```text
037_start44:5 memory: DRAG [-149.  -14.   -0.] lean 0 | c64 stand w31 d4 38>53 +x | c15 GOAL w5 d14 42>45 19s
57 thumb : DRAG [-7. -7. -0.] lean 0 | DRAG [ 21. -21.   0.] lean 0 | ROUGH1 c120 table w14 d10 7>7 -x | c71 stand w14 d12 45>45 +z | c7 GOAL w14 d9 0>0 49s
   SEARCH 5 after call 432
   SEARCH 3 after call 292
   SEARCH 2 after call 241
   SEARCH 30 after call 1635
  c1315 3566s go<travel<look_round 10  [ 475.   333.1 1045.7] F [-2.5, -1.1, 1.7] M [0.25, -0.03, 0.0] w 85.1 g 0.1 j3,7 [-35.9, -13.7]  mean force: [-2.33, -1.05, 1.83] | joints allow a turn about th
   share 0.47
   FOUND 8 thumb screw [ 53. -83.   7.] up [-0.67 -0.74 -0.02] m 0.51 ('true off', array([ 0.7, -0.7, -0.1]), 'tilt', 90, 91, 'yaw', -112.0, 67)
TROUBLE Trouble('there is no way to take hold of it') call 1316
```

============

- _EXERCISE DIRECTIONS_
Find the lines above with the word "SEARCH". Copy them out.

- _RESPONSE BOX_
   SEARCH 5 after call 432
   SEARCH 3 after call 292
   SEARCH 2 after call 241
   SEARCH 30 after call 1635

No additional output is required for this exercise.